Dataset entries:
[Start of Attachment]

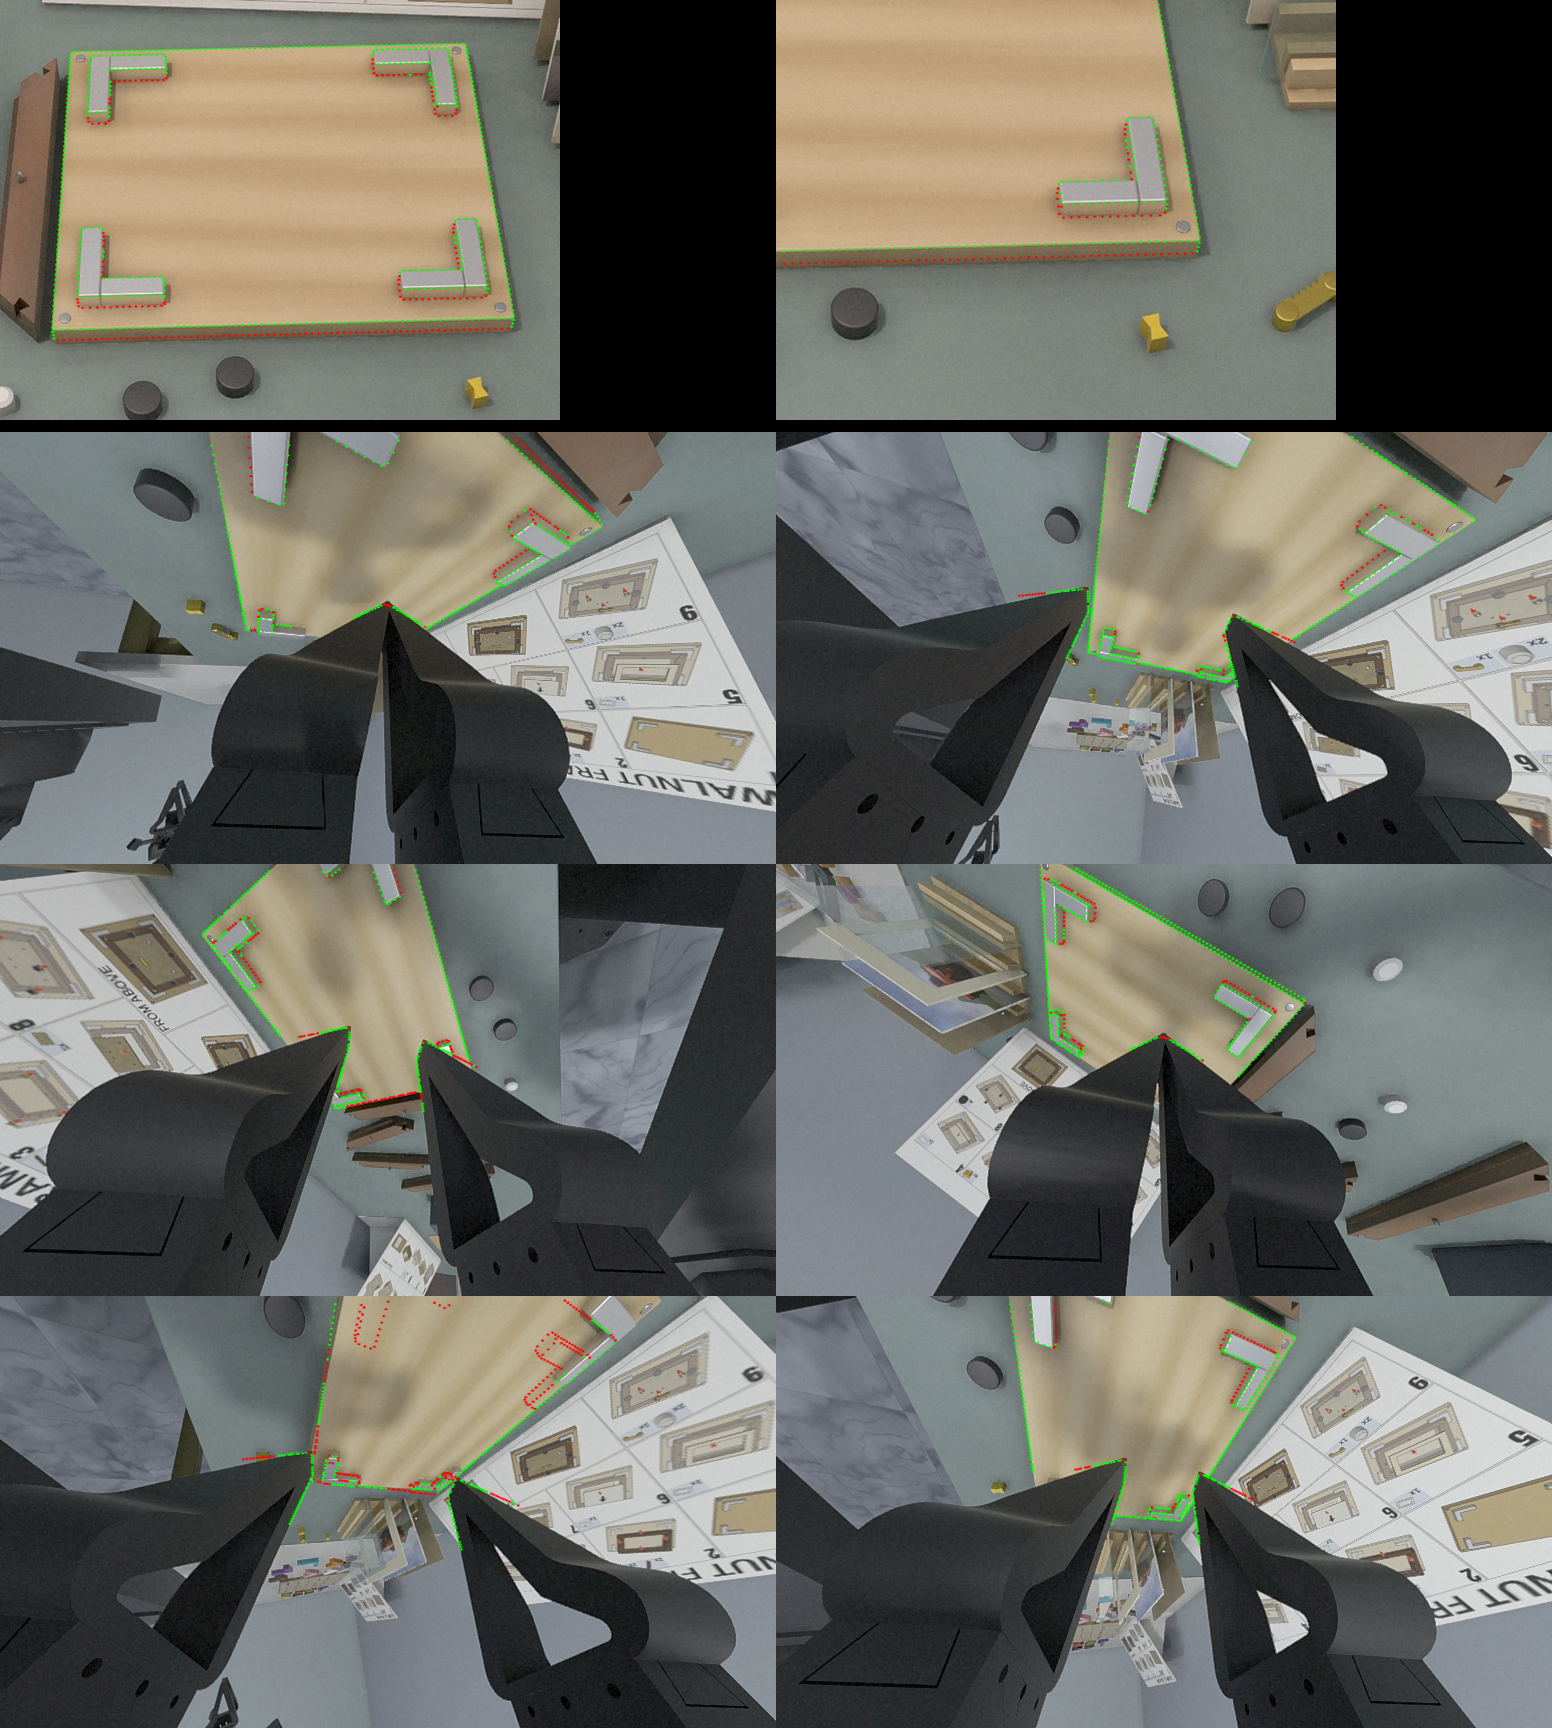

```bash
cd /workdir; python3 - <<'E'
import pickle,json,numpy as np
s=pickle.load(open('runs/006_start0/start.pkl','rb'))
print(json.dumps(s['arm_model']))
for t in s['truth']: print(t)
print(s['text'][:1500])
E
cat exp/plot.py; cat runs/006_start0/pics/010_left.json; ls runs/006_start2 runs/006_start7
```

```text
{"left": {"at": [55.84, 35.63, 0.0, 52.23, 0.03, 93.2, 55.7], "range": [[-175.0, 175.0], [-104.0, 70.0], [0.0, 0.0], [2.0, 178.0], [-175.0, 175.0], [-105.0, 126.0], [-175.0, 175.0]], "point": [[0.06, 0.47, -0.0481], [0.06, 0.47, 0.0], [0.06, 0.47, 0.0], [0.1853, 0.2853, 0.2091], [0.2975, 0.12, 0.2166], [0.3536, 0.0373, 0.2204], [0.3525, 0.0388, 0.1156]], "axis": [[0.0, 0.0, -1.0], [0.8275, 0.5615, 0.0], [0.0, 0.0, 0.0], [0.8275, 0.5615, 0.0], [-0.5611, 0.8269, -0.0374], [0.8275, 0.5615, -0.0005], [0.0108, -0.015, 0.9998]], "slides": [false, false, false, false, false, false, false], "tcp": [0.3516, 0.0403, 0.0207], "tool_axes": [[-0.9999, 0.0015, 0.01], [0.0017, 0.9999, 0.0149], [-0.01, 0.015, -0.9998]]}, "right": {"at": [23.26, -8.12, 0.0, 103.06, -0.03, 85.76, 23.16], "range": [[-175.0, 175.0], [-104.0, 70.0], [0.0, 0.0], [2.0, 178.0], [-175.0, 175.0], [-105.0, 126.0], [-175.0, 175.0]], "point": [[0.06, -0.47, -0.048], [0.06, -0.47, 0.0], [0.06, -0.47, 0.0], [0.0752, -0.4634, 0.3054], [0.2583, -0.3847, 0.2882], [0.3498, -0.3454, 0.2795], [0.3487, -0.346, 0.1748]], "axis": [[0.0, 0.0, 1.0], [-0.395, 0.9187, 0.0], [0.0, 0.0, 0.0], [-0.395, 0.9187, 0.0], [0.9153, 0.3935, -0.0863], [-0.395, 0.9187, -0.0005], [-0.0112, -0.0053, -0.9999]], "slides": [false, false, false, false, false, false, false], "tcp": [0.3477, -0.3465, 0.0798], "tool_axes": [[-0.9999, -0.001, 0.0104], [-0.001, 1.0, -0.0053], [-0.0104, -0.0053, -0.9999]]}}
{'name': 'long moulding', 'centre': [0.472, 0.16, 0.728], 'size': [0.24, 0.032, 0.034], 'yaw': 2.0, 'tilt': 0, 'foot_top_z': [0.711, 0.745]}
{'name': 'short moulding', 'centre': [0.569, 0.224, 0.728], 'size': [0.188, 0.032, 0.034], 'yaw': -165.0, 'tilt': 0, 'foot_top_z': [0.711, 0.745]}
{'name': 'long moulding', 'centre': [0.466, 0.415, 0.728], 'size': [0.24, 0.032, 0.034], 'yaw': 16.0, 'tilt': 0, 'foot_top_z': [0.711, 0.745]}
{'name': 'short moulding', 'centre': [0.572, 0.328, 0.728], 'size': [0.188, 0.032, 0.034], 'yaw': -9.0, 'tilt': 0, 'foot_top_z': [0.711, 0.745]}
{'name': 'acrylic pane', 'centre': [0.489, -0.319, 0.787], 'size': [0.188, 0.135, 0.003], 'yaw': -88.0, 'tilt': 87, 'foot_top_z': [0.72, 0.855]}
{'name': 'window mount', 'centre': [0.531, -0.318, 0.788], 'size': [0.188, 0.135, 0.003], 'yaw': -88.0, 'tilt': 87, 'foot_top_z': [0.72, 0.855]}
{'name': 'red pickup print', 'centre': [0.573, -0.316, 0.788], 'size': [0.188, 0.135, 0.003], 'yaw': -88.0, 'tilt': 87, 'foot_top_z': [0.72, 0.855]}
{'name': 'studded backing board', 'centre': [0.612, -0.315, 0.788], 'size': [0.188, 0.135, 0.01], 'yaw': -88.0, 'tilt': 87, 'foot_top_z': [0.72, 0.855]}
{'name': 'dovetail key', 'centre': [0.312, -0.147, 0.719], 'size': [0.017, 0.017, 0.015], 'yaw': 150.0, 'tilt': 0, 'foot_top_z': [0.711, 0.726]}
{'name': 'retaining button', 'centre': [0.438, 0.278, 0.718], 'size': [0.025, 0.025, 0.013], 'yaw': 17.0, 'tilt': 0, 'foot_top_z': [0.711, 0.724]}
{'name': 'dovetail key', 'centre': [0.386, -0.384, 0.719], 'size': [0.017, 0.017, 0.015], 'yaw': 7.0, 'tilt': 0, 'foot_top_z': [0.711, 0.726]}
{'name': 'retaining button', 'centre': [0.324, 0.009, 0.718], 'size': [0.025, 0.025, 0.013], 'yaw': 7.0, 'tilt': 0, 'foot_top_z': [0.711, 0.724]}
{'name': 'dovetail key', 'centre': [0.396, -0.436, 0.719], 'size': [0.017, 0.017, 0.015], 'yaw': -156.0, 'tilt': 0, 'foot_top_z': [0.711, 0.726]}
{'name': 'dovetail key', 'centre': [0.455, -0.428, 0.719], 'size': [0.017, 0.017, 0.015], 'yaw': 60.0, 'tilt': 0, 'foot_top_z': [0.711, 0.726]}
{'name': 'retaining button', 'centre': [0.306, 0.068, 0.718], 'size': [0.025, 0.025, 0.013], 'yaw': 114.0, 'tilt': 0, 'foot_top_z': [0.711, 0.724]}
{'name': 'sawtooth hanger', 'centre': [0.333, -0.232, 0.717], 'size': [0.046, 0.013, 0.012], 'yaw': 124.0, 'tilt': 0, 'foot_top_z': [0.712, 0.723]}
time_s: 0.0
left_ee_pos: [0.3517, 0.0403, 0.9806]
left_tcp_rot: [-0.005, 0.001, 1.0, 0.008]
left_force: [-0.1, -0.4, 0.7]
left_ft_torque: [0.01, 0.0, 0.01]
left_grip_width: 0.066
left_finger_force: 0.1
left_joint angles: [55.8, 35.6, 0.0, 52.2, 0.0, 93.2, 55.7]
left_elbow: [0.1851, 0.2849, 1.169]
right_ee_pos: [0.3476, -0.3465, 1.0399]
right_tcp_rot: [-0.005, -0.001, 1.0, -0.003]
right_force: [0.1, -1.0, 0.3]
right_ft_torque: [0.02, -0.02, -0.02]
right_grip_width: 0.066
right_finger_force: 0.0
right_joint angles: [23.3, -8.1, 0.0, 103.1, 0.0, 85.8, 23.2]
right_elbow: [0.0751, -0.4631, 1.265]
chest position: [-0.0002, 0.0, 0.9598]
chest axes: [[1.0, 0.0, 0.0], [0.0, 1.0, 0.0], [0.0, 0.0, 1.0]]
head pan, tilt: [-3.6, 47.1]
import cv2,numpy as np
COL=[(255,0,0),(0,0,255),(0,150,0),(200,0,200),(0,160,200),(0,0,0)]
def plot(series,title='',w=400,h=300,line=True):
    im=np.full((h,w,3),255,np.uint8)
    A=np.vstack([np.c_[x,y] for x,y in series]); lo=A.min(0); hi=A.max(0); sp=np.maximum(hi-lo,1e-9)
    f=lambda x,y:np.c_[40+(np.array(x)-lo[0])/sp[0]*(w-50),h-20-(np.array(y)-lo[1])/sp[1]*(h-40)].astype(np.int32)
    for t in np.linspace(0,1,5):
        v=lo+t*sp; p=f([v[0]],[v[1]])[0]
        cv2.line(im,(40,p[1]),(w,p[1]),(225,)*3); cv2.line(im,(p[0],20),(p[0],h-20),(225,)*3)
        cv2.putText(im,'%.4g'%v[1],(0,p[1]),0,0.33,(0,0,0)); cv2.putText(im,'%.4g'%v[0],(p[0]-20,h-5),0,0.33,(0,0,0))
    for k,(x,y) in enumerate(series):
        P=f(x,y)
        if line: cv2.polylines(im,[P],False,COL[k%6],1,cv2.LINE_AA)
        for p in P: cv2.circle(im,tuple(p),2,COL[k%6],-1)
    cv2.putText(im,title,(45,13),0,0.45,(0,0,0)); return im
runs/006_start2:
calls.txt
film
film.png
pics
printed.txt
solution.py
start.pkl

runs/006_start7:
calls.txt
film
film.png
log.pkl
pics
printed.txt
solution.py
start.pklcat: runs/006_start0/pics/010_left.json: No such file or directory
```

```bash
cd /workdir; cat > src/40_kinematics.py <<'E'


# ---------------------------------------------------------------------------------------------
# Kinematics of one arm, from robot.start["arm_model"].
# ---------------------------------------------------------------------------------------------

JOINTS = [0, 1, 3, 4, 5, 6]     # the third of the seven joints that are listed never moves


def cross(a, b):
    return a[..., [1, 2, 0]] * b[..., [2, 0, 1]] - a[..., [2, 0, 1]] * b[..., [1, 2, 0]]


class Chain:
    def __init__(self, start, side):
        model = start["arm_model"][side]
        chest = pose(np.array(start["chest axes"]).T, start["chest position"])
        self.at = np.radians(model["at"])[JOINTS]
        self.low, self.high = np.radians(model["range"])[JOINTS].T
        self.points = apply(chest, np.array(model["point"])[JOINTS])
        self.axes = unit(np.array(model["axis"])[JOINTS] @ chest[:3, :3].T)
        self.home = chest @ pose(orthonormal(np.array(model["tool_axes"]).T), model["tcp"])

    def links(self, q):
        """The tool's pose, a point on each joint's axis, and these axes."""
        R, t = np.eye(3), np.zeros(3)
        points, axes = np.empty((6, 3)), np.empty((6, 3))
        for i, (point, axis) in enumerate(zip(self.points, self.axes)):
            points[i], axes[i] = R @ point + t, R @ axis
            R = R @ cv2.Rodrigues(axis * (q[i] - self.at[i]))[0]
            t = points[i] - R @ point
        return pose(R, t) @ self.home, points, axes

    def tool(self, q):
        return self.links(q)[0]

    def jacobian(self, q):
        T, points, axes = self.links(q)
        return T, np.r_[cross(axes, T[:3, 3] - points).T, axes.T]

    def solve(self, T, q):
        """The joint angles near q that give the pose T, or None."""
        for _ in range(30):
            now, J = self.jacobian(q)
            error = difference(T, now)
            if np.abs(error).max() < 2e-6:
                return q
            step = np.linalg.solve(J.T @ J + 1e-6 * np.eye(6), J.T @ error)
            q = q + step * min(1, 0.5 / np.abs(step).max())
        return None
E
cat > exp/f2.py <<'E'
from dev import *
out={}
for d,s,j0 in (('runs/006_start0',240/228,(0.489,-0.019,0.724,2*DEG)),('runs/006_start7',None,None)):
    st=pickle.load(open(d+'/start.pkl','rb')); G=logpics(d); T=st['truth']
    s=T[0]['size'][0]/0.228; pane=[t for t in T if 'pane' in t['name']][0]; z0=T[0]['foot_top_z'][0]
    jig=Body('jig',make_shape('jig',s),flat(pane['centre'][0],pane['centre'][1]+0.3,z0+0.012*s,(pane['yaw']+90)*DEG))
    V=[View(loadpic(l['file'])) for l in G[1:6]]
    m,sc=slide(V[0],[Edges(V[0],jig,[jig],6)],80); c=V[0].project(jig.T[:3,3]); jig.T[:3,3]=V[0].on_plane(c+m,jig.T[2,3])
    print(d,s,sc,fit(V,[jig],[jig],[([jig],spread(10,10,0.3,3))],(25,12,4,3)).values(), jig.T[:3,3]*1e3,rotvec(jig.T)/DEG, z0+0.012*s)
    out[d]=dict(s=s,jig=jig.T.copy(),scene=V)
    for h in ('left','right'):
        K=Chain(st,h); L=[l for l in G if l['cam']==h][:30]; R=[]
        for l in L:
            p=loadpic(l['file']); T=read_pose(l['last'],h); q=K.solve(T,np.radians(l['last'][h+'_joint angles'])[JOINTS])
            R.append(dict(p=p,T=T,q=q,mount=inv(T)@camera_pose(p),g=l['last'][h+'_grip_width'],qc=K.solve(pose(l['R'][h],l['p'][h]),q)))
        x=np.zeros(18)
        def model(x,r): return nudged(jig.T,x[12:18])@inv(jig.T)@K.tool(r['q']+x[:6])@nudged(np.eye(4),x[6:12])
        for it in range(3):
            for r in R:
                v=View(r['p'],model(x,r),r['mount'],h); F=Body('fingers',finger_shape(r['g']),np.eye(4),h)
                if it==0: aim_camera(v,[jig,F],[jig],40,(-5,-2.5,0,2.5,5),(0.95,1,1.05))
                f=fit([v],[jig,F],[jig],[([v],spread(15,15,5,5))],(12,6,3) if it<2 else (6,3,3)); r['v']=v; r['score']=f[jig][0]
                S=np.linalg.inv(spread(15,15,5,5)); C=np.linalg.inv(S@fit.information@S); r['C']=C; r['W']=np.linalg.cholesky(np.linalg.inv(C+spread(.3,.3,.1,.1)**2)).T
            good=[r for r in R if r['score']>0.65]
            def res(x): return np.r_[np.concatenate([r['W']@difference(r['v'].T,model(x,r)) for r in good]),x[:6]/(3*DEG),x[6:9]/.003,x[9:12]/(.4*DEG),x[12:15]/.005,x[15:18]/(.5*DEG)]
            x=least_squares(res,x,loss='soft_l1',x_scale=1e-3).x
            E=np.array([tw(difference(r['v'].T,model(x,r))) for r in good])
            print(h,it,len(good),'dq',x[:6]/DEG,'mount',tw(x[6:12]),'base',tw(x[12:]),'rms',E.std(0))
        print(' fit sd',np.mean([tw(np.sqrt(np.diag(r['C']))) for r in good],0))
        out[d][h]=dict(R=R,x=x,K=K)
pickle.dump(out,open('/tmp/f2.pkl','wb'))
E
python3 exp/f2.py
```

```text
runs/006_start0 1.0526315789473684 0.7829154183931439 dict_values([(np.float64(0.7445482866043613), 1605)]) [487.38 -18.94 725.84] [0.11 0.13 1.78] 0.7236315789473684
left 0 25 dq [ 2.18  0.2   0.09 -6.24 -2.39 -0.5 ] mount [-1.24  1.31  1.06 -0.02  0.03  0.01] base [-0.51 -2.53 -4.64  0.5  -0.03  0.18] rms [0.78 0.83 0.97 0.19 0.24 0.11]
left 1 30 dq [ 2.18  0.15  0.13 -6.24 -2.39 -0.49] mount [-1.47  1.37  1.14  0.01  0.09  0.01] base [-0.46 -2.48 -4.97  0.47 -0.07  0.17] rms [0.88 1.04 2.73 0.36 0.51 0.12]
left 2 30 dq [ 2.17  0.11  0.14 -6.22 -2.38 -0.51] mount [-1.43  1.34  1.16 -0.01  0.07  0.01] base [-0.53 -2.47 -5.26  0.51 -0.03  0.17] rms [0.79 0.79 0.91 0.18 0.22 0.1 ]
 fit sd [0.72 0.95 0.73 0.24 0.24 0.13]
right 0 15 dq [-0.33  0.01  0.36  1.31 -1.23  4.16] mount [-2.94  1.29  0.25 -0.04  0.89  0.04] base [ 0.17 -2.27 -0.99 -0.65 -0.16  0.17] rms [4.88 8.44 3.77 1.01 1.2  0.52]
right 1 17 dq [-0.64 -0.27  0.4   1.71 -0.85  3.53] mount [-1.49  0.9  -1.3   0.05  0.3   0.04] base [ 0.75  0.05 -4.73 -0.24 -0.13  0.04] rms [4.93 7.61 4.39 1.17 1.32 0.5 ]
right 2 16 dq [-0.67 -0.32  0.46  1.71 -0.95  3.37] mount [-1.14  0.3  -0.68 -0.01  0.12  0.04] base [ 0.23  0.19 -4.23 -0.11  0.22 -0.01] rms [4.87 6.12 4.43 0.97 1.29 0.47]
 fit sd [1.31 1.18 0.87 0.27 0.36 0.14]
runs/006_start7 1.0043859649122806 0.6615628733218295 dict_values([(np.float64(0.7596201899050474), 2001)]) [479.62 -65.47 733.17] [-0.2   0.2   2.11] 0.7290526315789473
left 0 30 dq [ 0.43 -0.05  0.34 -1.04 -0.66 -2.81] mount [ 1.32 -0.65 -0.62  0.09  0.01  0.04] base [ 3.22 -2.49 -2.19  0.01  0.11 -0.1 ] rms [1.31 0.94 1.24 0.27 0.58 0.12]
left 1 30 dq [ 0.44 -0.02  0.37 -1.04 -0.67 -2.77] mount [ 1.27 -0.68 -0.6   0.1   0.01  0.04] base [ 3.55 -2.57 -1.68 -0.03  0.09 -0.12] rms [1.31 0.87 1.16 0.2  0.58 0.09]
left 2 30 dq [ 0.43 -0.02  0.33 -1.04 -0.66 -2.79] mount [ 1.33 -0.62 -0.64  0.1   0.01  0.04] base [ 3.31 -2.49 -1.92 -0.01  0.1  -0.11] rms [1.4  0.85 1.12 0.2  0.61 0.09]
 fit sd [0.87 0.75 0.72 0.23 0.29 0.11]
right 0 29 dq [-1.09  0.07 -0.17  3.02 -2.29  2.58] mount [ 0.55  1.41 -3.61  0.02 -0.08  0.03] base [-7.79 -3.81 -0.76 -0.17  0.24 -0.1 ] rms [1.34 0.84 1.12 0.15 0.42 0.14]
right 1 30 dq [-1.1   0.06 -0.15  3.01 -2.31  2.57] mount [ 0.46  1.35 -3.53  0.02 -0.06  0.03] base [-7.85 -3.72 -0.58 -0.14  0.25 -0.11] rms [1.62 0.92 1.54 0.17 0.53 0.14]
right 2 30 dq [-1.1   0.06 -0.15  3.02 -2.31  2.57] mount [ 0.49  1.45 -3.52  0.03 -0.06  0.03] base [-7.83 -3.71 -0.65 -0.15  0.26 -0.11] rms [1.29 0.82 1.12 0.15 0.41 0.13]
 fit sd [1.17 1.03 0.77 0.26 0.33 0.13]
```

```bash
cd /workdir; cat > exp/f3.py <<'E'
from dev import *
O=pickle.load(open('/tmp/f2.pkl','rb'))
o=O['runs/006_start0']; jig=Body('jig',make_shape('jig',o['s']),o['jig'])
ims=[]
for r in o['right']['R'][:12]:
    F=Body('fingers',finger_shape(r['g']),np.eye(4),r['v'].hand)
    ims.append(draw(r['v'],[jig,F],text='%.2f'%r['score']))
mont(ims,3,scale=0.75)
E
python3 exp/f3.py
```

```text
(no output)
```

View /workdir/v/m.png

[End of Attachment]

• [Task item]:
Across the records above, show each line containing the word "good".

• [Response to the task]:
            good=[r for r in R if r['score']>0.65]
            def res(x): return np.r_[np.concatenate([r['W']@difference(r['v'].T,model(x,r)) for r in good]),x[:6]/(3*DEG),x[6:9]/.003,x[9:12]/(.4*DEG),x[12:15]/.005,x[15:18]/(.5*DEG)]
            E=np.array([tw(difference(r['v'].T,model(x,r))) for r in good])
            print(h,it,len(good),'dq',x[:6]/DEG,'mount',tw(x[6:12]),'base',tw(x[12:]),'rms',E.std(0))
        print(' fit sd',np.mean([tw(np.sqrt(np.diag(r['C']))) for r in good],0))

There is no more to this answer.